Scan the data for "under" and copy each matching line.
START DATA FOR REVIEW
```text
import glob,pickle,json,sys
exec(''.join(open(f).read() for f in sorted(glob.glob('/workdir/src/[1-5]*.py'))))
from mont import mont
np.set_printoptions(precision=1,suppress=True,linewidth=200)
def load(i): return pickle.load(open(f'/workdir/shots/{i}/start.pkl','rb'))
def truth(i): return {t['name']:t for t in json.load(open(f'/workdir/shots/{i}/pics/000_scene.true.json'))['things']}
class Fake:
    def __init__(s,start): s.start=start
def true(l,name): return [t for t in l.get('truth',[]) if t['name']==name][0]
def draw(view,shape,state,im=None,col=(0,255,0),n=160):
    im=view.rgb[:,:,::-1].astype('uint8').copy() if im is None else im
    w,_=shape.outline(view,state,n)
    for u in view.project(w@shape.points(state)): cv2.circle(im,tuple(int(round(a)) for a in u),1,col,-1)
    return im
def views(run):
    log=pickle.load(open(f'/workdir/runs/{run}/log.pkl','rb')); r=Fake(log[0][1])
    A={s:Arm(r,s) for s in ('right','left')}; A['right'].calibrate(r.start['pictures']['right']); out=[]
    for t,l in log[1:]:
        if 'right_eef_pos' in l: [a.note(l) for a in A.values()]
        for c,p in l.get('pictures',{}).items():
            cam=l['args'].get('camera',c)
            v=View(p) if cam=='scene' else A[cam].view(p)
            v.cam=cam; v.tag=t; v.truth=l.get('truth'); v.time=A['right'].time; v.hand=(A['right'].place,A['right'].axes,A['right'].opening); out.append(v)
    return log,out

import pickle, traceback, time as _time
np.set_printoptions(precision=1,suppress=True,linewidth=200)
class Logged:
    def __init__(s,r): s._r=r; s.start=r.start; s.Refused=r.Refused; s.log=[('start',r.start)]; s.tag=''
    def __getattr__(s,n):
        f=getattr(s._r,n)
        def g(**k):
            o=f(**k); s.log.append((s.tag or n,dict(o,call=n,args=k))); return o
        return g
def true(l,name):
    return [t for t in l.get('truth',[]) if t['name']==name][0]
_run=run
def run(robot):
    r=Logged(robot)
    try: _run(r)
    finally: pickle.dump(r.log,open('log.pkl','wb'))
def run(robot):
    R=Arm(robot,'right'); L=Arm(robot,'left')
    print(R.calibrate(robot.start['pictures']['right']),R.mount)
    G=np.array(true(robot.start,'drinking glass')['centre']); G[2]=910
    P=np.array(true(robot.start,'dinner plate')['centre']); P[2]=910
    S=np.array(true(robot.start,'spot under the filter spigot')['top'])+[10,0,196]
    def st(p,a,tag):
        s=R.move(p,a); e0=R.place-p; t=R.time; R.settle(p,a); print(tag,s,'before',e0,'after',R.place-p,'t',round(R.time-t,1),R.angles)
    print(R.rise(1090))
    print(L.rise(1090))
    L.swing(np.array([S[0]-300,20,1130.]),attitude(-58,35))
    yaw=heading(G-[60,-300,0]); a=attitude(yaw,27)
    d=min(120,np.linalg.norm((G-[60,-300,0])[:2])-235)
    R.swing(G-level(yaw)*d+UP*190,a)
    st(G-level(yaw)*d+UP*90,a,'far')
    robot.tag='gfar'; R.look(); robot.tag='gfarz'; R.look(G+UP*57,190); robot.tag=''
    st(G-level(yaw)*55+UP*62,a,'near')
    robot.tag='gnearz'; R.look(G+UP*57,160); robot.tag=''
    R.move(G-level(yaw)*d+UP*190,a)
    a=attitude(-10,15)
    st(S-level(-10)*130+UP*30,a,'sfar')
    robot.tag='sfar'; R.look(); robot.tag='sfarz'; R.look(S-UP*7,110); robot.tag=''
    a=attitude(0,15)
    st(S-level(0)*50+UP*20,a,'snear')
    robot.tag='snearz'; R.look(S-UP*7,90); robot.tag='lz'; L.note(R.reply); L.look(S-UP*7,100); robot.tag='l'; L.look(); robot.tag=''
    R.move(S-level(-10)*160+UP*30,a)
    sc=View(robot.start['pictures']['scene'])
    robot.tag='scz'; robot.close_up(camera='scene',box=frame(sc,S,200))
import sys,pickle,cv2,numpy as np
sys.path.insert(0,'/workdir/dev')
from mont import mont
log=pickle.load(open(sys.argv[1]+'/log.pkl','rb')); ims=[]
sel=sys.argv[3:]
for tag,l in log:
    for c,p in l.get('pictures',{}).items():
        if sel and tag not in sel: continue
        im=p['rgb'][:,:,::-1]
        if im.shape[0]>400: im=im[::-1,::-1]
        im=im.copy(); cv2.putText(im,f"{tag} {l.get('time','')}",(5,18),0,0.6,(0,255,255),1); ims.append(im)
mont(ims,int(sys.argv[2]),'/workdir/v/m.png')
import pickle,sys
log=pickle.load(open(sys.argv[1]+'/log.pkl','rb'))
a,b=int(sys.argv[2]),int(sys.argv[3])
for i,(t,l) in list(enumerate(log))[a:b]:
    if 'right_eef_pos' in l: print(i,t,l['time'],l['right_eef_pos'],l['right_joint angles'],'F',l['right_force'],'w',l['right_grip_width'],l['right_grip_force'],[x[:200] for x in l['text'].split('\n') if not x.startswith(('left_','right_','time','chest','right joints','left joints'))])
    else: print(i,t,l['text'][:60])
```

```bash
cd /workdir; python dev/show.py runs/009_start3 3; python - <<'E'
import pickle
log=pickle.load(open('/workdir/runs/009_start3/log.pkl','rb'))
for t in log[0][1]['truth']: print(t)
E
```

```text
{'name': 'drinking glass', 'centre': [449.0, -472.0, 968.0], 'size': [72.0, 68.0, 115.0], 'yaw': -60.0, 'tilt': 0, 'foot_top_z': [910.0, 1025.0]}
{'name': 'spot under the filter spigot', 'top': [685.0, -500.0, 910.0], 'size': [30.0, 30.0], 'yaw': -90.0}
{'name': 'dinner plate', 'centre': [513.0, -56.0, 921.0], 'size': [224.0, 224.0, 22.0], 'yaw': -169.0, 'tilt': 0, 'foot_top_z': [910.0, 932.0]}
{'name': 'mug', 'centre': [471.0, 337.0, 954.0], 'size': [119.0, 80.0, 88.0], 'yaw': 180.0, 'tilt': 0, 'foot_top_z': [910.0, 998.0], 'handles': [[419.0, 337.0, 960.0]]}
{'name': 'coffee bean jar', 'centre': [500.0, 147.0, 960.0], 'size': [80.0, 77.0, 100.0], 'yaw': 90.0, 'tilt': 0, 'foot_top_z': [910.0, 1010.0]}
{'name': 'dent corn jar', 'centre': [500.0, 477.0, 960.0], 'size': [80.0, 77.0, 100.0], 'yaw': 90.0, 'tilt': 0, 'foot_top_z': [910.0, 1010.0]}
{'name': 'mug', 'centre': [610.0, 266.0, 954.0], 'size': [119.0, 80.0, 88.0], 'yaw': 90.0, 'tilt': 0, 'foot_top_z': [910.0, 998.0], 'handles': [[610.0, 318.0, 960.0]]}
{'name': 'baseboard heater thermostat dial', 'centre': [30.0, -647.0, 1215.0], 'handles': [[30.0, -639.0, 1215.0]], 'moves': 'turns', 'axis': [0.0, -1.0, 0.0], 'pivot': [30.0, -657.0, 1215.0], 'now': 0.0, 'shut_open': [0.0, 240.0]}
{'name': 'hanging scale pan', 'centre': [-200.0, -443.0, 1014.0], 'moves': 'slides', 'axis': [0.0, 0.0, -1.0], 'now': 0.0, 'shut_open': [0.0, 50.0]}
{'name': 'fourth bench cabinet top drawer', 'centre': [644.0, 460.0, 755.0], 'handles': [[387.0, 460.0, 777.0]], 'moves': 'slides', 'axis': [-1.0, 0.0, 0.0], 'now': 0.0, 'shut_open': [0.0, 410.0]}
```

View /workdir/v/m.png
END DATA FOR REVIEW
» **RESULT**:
    S=np.array(true(robot.start,'spot under the filter spigot')['top'])+[10,0,196]
{'name': 'spot under the filter spigot', 'top': [685.0, -500.0, 910.0], 'size': [30.0, 30.0], 'yaw': -90.0}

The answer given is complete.